Thursday, 19 September 2024

Judge clears their convictions; St. Louis couple demand their guns back


by WorldTribune Staff, June 7, 2024 Contract With Our Readers

During the riots of the summer of 2020, Mark McCloskey emerged from his home with an AR-15-style rifle, and Patricia McCloskey waved a semi-automatic pistol as a mob broke into their gated community in St. Louis.

Mark and Patricia McCloskey

The McCloskeys were initially charged with felony unlawful use of a weapon, but pleaded guilty in 2021 to misdemeanors. As part of the plea agreement, they forfeited the rifle and pistol that law enforcement had previously seized.

About a month later, Republican Gov. Mike Parson pardoned the McCloskeys.

On Wednesday, Judge Joseph P. Whyte expunged the charges.

Now, the McCloskeys want their guns back.

“It’s time for the city to cough up my guns,” Mark McCloskey told the Post-Dispatch.

If it doesn’t, he said, he’ll file a lawsuit.

Speaking to DailyMail.com earlier this year, Mark McCloskey said: “It's a matter of the Second Amendment; it's a matter of the government not having a right to take private property without just cause and without compensation. That's a constitutional right on a variety of levels. But mostly, it's just that I was being punished by a woke, Soros-funded prosecutor for doing no more than defending myself and exercising my second amendment rights, for which I should suffer no penalty whatsoever.”

Both the city and the Circuit Attorney office argued the McCloskeys remained a threat but Judge Whyte ultimately disagreed.

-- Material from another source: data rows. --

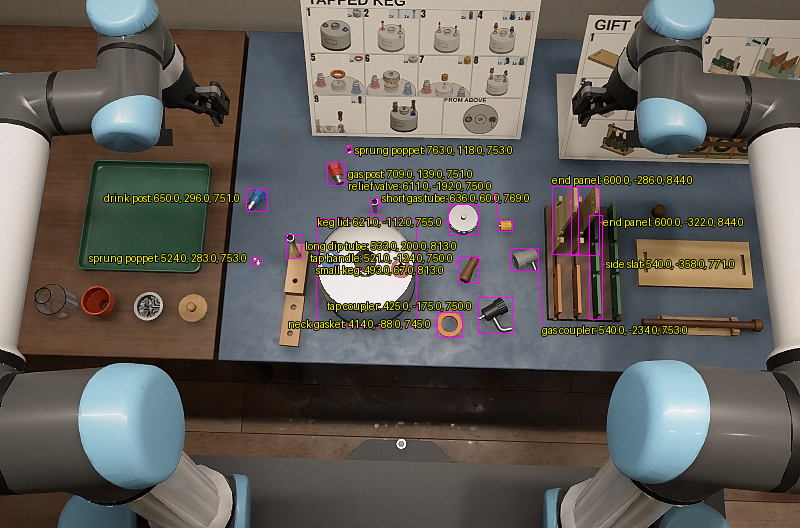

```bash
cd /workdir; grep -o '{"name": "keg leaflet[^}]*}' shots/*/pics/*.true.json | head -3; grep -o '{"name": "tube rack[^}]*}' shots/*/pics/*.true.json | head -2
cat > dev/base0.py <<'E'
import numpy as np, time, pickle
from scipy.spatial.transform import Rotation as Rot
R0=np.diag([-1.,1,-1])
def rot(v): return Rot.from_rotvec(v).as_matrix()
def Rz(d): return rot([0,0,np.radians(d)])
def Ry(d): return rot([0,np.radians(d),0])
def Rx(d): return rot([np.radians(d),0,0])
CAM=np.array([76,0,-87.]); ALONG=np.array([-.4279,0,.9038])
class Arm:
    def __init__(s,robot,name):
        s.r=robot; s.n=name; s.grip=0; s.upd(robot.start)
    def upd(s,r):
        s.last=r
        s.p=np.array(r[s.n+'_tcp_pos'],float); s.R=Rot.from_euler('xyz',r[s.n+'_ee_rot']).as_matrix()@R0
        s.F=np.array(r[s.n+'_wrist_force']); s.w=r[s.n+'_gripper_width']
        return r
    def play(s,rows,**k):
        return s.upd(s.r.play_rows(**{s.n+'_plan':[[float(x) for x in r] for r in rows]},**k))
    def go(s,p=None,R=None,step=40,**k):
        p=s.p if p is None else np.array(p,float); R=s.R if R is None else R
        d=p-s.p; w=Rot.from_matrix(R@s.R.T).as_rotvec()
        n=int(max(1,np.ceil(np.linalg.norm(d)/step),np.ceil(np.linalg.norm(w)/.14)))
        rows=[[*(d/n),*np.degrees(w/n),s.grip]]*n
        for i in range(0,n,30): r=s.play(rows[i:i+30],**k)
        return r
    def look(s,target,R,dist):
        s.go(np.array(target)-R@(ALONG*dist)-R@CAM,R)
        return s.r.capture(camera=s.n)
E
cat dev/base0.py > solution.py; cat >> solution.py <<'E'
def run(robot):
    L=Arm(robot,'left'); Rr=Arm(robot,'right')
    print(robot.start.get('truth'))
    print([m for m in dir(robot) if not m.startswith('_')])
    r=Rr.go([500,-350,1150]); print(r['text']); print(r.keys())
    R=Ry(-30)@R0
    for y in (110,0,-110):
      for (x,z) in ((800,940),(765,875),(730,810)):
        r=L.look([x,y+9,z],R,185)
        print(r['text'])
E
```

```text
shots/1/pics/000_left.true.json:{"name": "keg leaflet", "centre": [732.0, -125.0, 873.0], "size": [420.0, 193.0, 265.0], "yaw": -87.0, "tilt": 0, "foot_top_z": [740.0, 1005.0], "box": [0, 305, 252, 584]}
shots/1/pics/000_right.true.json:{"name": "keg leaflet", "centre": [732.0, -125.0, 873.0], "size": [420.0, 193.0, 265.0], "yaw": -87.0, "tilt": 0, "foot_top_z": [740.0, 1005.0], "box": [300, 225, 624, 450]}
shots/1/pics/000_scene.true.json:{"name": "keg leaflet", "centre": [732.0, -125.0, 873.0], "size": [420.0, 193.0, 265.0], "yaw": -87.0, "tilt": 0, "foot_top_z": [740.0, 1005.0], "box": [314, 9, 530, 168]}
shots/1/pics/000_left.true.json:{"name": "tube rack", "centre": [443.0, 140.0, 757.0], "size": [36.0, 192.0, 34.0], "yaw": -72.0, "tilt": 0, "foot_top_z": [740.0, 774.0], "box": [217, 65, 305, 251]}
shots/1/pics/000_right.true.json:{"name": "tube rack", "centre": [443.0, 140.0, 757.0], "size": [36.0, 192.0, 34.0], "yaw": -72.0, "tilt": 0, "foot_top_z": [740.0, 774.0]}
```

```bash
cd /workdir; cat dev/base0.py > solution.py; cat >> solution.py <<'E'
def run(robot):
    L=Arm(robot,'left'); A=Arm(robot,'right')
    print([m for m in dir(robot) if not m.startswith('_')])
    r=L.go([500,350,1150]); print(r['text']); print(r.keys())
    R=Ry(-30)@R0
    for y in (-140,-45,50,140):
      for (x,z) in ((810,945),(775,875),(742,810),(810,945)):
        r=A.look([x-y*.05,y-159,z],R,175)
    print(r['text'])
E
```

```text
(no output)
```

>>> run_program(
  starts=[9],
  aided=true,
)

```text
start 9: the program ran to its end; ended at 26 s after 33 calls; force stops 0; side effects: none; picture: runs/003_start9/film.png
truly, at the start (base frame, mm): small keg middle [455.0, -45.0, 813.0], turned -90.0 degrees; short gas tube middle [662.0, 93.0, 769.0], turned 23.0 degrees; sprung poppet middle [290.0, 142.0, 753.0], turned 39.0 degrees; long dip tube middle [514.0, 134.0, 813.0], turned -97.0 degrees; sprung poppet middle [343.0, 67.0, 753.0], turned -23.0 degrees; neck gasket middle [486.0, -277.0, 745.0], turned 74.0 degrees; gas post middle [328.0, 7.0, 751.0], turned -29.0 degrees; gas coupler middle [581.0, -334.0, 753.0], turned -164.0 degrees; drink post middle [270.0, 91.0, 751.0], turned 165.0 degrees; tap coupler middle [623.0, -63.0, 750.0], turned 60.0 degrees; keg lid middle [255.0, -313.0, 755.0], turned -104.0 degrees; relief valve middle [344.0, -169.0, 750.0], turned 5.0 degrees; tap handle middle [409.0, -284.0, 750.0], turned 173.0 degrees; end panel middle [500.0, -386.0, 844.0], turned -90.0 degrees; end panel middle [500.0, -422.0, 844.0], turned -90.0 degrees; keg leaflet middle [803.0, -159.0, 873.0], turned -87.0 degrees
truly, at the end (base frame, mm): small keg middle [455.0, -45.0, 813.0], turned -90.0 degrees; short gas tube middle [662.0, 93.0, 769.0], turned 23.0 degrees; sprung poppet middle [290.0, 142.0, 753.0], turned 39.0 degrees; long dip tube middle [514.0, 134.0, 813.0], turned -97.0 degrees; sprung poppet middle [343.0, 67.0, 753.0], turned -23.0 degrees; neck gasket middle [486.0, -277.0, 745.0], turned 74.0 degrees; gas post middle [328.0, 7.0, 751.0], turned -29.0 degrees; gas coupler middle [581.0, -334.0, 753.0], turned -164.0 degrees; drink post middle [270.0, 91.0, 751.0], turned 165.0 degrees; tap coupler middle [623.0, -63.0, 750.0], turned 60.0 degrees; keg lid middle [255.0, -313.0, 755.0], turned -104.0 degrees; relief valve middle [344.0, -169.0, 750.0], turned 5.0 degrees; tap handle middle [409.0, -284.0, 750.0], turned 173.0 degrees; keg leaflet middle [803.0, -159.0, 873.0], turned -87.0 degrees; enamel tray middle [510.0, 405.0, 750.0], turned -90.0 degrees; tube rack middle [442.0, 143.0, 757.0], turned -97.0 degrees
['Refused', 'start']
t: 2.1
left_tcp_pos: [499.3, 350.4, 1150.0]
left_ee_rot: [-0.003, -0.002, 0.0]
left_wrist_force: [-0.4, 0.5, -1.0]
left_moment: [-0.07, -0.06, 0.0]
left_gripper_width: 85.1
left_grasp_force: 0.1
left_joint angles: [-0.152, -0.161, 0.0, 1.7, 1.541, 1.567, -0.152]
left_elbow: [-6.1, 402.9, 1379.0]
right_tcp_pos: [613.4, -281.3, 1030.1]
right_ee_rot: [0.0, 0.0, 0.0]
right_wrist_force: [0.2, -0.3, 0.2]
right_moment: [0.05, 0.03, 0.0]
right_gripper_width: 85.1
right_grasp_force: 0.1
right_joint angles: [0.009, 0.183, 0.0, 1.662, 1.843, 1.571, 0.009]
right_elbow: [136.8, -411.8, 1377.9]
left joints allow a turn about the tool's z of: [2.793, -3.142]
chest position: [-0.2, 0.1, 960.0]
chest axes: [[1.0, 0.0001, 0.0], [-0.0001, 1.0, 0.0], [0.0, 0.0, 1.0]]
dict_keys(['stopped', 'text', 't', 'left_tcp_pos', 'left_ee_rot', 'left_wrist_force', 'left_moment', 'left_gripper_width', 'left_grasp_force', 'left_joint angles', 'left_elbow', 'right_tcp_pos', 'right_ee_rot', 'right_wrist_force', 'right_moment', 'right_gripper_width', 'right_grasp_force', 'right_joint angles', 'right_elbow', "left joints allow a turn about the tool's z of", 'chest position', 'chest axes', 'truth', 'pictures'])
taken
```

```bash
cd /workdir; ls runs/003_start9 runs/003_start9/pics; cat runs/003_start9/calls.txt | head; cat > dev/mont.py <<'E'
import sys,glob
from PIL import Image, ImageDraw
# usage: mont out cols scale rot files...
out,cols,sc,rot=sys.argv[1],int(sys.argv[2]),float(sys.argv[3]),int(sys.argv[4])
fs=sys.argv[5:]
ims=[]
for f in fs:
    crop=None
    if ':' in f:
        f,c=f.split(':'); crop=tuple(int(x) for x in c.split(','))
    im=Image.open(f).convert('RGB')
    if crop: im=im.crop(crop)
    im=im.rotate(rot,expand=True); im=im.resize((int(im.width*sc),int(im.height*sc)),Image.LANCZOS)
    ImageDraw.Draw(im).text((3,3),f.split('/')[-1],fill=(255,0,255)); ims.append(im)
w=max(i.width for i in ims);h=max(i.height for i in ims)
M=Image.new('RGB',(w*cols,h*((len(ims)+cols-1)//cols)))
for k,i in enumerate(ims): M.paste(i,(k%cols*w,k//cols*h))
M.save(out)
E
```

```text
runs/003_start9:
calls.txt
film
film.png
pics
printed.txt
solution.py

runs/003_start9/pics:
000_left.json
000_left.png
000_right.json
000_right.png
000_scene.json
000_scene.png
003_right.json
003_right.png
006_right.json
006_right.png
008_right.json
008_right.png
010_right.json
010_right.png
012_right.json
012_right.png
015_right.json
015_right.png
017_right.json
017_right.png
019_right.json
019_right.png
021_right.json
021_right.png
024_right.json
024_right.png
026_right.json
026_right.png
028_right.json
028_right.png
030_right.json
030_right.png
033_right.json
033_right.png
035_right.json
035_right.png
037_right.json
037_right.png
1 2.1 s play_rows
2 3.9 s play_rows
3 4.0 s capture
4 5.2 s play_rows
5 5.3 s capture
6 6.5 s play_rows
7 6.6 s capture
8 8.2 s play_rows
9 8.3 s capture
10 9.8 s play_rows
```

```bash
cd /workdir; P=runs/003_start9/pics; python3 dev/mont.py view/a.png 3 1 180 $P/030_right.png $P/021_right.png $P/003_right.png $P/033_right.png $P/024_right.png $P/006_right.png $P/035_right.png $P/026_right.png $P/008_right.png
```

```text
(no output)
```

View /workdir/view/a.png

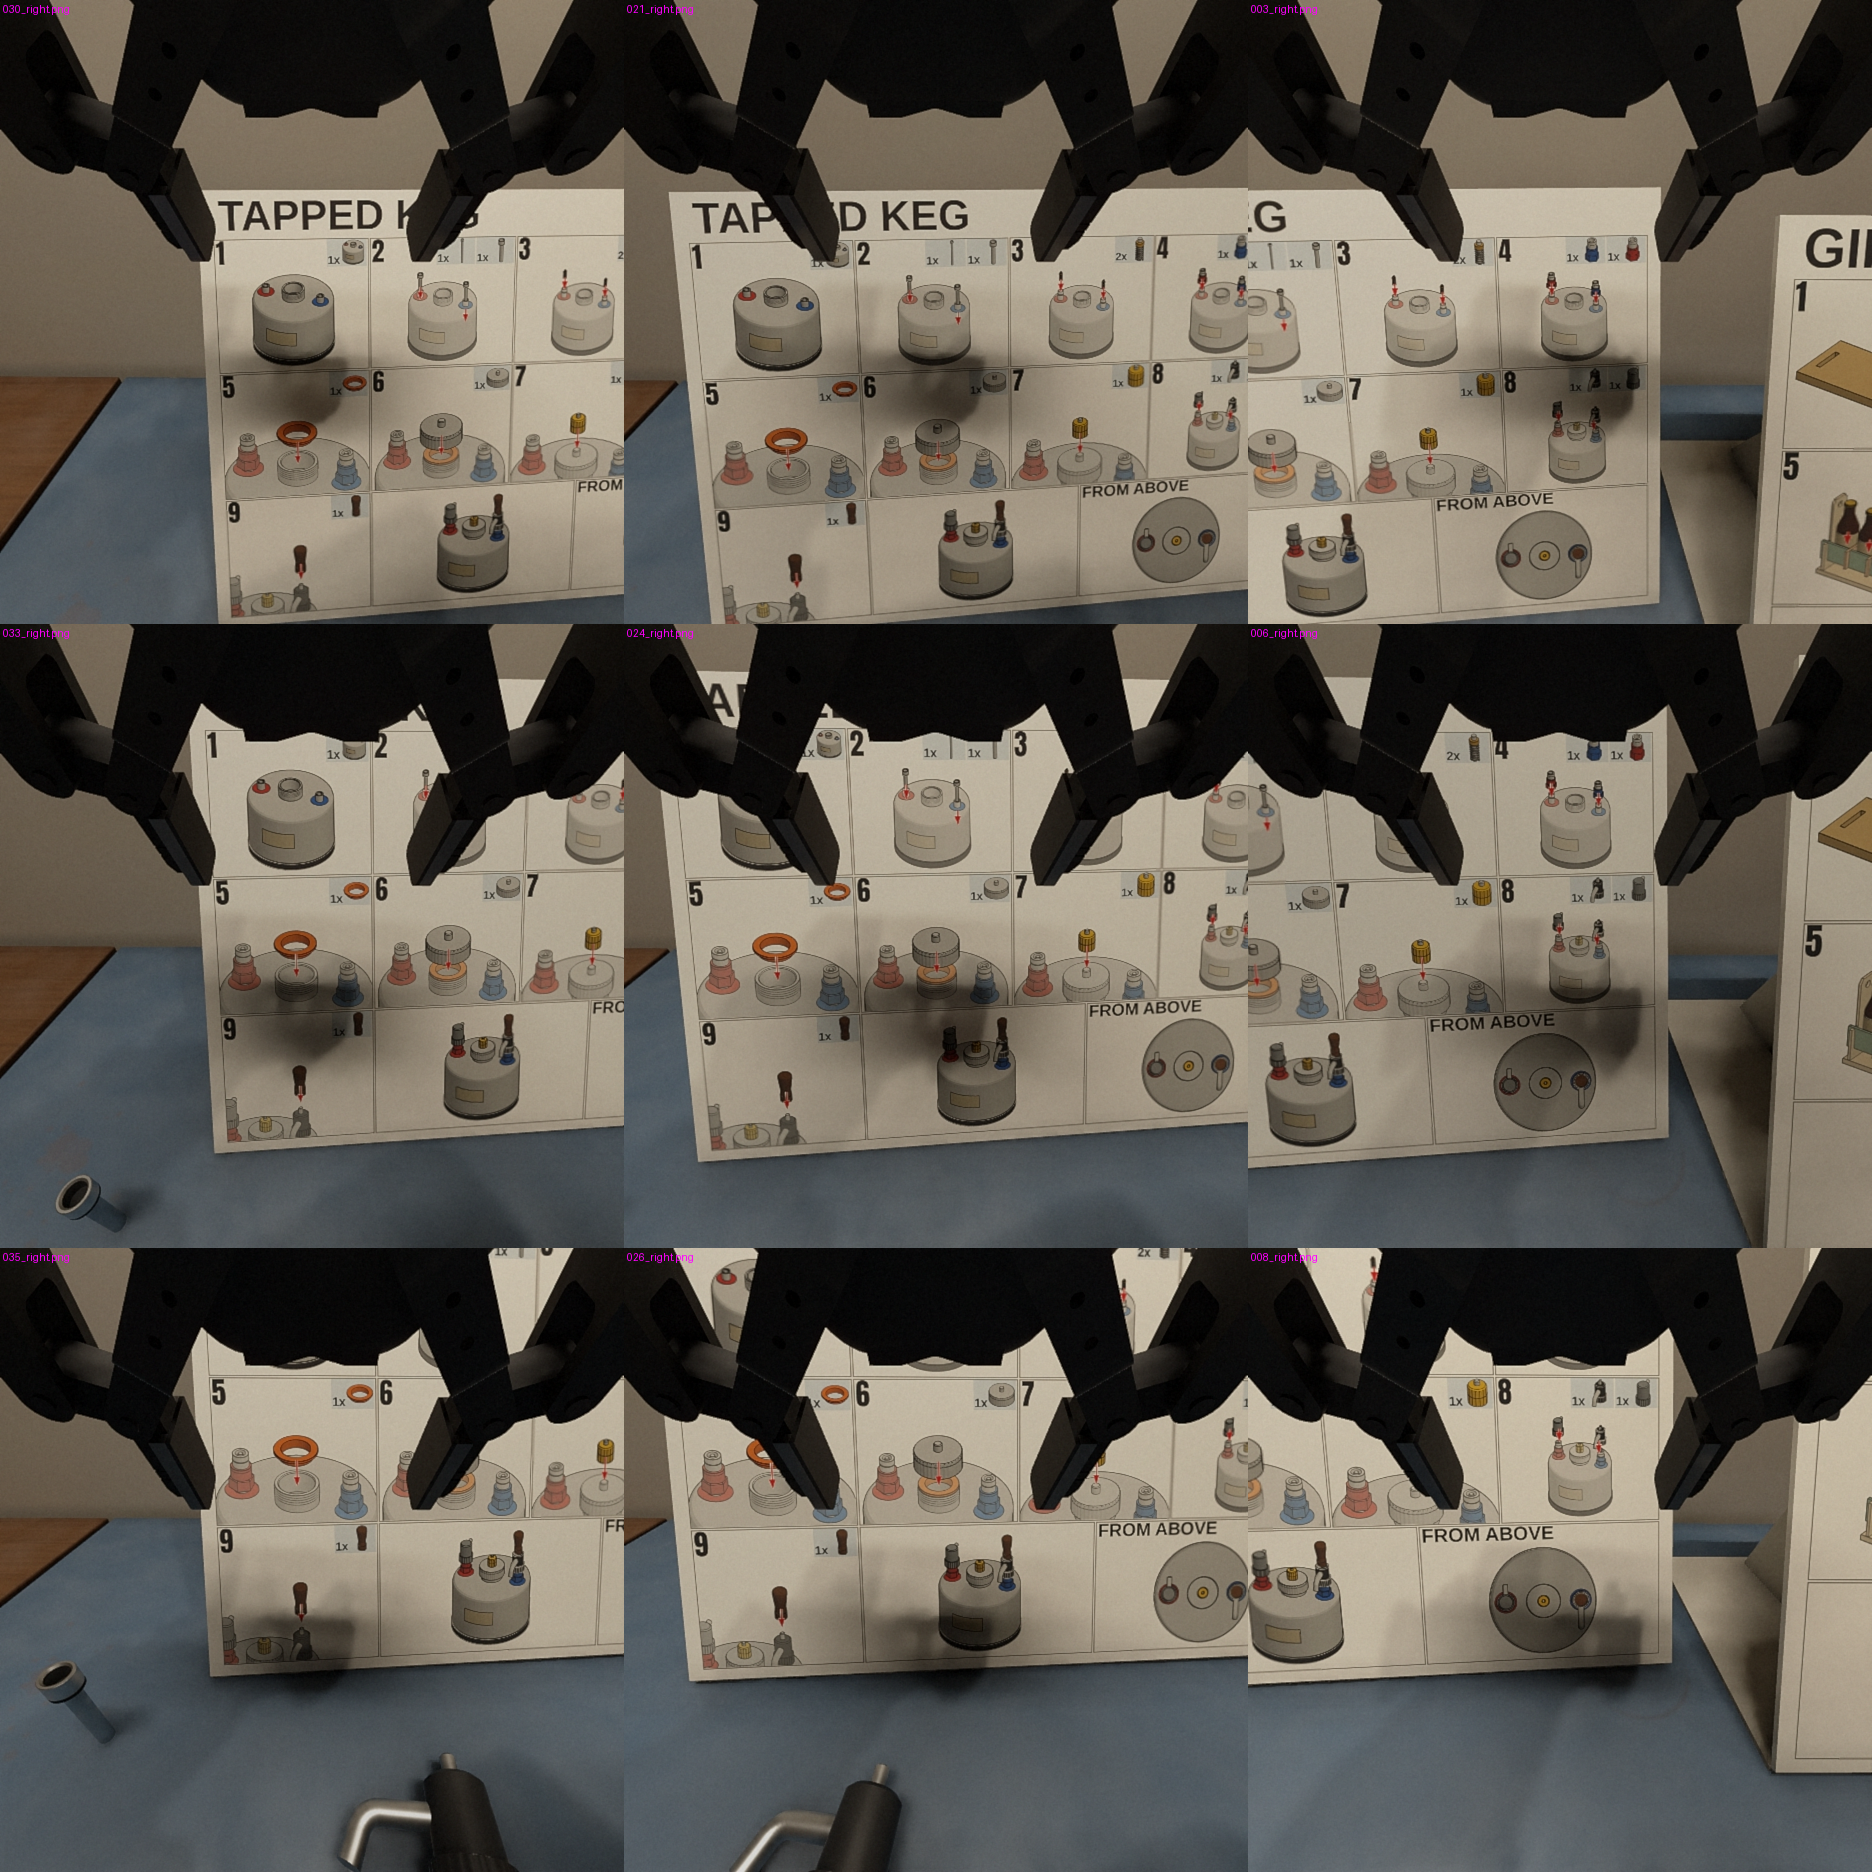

The judge noted the protesters' testimonies highlighted a potential threat on the specific day of the incident, June 28, 2020, but not evidence of ongoing danger.

He emphasized the purpose of expungement as offering a second chance to those who have rehabilitated themselves.

The judge viewed a political ad by Mark McCloskey as protected free speech under the First Amendment, not proof of a continuing threat.

“It seems the parties have attempted to make political arguments in this proceeding,” Whyte wrote. “This court, however, is required to look only at the relevant language in the statute.”